Studio album by Chet Atkins
- Released: 1964
- Recorded: RCA 'Nashville Sound' Studios, Nashville, TN
- Genre: Country, pop
- Length: 29:06
- Label: RCA Victor LSP-3316 (Stereo) LPM-3316 (Mono)
- Producer: Bob Ferguson

Chet Atkins chronology
| The Best of Chet Atkins (1964) | My Favorite Guitars (1964) | More of That Guitar Country (1965) |

= My Favorite Guitars (Chet Atkins album) =

My Favorite Guitars is the twenty-sixth studio album by Chet Atkins.

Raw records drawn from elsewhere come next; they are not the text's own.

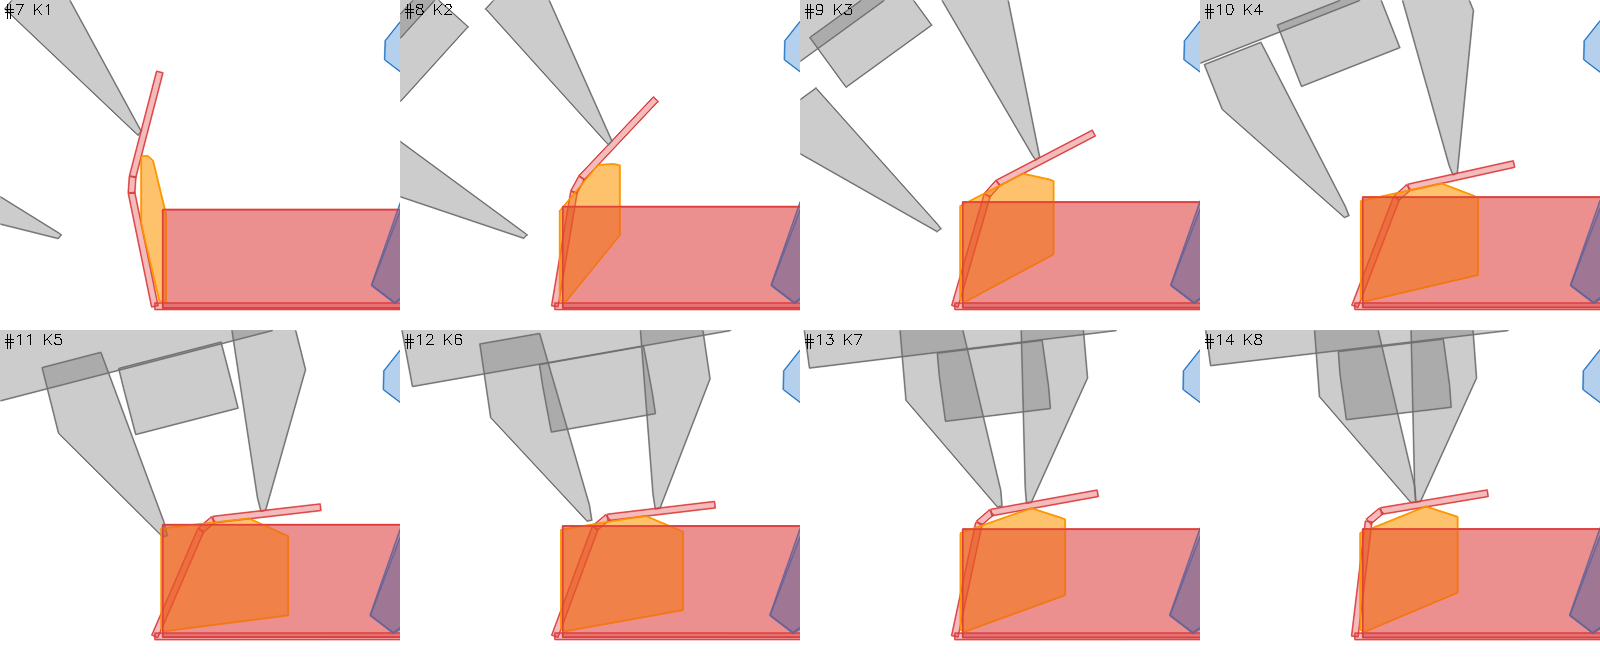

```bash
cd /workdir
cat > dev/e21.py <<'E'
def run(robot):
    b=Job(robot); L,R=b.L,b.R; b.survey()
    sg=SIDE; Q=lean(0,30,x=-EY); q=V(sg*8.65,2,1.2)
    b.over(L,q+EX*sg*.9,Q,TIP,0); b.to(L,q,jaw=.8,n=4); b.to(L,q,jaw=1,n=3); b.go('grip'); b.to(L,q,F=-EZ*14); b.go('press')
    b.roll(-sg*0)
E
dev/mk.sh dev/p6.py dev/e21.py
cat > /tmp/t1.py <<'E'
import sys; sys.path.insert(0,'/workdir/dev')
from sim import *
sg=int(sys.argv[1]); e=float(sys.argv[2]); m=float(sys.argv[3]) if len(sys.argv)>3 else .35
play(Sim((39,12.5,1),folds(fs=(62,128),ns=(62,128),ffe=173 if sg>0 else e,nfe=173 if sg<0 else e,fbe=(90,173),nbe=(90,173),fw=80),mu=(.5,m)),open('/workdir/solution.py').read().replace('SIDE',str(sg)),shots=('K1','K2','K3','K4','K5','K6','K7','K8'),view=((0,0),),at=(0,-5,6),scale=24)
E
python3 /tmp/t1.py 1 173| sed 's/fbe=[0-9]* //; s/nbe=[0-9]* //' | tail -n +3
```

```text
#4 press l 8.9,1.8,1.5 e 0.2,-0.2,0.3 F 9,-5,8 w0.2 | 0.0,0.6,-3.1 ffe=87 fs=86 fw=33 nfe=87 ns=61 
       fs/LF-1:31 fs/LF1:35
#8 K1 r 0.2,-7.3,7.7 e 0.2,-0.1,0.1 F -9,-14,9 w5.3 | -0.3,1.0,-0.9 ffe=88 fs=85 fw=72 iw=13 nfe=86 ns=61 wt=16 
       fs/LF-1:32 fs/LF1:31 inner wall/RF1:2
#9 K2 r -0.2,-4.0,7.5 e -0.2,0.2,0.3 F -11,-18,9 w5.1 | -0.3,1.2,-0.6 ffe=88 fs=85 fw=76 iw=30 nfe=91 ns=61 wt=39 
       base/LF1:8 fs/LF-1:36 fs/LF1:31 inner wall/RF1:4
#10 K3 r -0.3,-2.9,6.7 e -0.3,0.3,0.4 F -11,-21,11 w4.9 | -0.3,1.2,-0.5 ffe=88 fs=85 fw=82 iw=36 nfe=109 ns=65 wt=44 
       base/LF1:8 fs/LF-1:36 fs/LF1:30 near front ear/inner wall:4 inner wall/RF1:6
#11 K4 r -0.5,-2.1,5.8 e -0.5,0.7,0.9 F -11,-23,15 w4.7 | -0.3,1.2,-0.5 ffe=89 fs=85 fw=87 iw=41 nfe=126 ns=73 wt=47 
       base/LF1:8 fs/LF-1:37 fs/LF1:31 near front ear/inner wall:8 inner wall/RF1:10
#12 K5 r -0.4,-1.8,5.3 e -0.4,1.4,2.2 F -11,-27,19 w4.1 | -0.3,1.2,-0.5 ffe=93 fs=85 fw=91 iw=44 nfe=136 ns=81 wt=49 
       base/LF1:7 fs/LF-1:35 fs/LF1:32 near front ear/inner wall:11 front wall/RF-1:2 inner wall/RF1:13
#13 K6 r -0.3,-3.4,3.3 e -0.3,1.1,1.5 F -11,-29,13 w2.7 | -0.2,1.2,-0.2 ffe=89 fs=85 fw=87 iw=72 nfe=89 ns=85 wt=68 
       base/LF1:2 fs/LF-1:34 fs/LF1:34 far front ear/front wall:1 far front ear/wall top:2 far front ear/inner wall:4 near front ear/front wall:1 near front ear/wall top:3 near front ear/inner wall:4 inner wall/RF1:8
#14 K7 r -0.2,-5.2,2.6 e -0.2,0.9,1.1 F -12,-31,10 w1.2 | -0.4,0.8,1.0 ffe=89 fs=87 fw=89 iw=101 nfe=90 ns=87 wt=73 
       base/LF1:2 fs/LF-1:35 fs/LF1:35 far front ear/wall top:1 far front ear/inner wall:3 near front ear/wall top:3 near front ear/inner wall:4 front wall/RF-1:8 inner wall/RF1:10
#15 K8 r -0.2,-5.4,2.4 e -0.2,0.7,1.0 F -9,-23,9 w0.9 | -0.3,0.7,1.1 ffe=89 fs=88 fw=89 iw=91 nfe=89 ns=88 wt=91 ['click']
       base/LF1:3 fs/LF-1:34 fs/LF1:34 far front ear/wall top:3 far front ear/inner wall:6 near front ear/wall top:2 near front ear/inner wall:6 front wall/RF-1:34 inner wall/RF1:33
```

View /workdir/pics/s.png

The guitars referred to are Atkins' signature Gretsch "Country Gentleman" electric guitar, a Brazilian Del Vecchio (guitar maker) resonator guitar presented to him by Los Indios Tabajaras, and a Spanish Juan Estruch classical guitar, all visible on the LP cover photo. It is another example of Atkins' 1960s easy-going, easy-listening guitar playing.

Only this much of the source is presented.